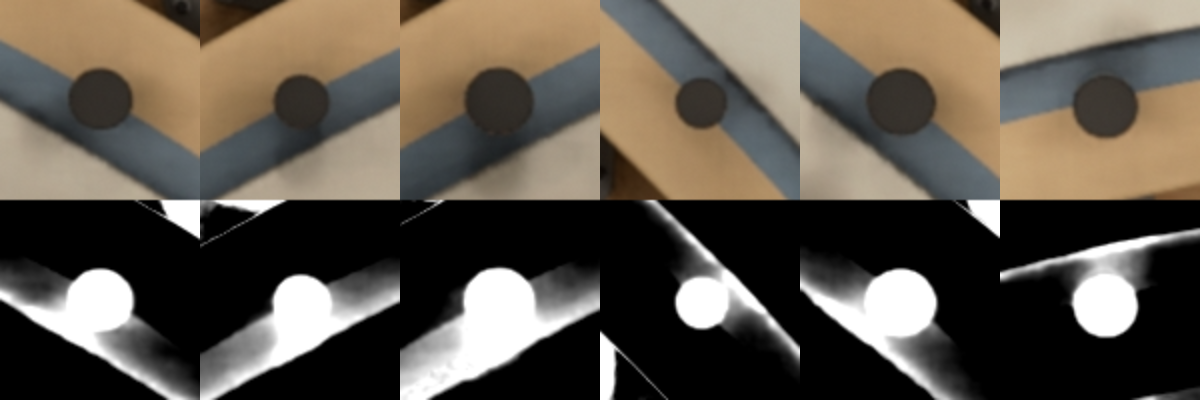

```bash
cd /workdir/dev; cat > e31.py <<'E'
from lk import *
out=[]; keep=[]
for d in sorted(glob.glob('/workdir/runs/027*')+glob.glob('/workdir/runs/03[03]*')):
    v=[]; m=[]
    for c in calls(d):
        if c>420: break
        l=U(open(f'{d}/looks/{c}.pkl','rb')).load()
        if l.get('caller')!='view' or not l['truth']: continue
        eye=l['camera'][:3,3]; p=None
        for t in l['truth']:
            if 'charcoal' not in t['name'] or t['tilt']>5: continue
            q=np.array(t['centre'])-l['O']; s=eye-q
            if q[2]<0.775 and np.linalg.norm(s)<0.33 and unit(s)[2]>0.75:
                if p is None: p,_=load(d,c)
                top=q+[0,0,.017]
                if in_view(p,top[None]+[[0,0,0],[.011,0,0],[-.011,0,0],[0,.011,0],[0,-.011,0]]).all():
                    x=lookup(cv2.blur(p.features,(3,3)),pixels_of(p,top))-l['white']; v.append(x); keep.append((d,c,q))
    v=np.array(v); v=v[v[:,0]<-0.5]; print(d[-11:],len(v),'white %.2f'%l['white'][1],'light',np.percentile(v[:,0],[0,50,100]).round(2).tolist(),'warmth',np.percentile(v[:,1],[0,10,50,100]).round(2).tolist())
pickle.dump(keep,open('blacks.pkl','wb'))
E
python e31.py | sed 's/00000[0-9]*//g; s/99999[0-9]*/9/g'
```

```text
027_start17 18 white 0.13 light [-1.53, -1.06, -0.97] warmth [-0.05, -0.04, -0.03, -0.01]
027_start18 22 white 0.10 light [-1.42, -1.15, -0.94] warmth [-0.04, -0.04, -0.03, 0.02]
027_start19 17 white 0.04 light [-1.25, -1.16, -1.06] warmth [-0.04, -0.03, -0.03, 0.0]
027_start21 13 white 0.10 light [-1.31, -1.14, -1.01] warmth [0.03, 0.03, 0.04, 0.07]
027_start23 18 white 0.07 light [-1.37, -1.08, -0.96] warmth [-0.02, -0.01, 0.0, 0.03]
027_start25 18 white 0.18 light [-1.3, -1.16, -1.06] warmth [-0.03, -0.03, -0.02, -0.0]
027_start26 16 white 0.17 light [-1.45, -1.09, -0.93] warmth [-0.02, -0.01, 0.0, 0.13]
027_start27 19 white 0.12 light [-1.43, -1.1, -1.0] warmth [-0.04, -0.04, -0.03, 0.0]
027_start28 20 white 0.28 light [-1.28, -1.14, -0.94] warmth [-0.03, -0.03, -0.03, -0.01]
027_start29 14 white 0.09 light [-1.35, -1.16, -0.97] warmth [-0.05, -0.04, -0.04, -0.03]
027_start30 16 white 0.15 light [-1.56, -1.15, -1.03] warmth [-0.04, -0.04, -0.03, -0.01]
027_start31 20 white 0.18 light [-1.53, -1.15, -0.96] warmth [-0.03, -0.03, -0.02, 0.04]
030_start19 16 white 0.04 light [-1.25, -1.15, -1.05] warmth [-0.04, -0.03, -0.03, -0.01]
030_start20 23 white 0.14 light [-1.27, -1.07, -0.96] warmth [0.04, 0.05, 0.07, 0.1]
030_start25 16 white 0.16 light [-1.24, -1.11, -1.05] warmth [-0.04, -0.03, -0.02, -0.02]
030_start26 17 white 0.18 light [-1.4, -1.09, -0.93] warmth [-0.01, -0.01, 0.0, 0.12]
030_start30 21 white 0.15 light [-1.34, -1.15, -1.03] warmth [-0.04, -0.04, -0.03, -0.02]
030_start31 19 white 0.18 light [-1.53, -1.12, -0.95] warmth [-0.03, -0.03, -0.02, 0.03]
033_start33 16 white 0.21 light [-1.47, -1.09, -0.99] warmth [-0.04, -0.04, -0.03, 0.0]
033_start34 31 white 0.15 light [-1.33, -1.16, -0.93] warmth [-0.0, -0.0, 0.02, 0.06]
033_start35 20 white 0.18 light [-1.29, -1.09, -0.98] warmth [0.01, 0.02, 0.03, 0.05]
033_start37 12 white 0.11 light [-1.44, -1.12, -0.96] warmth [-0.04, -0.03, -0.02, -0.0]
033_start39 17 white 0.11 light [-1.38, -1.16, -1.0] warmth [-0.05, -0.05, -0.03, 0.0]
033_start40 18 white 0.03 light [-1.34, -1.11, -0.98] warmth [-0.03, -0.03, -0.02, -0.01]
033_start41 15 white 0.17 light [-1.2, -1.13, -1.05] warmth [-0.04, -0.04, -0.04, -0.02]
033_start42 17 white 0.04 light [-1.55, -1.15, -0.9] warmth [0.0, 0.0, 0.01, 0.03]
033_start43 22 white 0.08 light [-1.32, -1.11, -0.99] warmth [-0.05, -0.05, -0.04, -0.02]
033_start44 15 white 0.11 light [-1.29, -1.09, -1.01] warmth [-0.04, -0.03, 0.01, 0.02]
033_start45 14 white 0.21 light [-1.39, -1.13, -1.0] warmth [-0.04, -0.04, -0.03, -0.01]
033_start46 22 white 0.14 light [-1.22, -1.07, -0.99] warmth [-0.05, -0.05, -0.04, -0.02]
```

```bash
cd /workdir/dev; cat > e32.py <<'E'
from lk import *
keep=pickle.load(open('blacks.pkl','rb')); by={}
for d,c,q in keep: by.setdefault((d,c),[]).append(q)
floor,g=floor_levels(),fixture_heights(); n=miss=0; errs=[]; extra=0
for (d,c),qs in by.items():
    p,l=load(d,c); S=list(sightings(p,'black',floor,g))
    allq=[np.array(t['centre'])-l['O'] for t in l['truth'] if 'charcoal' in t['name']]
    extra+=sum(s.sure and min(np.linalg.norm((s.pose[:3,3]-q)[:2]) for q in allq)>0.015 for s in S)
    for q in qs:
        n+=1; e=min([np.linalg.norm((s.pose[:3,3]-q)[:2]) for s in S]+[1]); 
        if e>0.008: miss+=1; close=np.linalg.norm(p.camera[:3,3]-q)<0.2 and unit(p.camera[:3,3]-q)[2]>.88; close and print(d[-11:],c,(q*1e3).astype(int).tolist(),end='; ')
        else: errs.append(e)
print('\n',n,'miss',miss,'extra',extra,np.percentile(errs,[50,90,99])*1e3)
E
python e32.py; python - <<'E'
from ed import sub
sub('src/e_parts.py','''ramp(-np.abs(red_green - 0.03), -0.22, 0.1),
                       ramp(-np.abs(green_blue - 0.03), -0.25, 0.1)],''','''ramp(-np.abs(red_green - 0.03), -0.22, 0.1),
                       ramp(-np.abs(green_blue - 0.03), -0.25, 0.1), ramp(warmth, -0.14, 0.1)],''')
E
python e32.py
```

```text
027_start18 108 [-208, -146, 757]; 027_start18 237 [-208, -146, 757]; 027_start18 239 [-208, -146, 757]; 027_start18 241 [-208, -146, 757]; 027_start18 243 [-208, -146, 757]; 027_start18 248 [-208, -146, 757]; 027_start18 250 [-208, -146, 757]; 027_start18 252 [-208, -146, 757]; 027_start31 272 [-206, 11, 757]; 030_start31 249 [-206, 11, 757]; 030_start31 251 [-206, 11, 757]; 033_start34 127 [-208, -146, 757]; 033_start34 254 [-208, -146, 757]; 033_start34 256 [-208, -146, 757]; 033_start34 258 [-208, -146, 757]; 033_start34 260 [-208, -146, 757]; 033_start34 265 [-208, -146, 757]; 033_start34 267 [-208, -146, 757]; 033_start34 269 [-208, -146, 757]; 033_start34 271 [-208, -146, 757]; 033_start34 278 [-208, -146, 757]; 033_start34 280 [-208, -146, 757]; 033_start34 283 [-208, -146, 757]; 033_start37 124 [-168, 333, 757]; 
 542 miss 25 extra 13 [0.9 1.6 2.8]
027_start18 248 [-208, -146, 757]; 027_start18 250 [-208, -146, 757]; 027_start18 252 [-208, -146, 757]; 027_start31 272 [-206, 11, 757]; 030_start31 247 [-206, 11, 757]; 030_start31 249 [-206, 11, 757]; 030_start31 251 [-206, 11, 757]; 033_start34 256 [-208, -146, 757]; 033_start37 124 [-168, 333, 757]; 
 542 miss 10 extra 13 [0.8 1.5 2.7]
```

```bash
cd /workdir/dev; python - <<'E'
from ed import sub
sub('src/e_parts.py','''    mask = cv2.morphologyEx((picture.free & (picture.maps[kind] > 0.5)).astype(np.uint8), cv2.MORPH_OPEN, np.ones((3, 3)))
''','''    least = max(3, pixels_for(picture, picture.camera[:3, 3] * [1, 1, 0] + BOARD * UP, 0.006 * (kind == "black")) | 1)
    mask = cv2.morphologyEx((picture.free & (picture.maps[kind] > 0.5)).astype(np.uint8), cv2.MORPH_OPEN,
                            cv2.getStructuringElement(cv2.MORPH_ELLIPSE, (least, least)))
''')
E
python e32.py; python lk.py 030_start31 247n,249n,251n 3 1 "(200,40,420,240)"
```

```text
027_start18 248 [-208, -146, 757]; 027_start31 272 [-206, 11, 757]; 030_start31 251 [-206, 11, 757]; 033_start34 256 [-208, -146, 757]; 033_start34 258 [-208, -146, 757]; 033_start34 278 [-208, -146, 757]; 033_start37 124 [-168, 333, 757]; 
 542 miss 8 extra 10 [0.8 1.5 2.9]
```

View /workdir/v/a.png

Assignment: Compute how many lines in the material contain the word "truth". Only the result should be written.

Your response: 3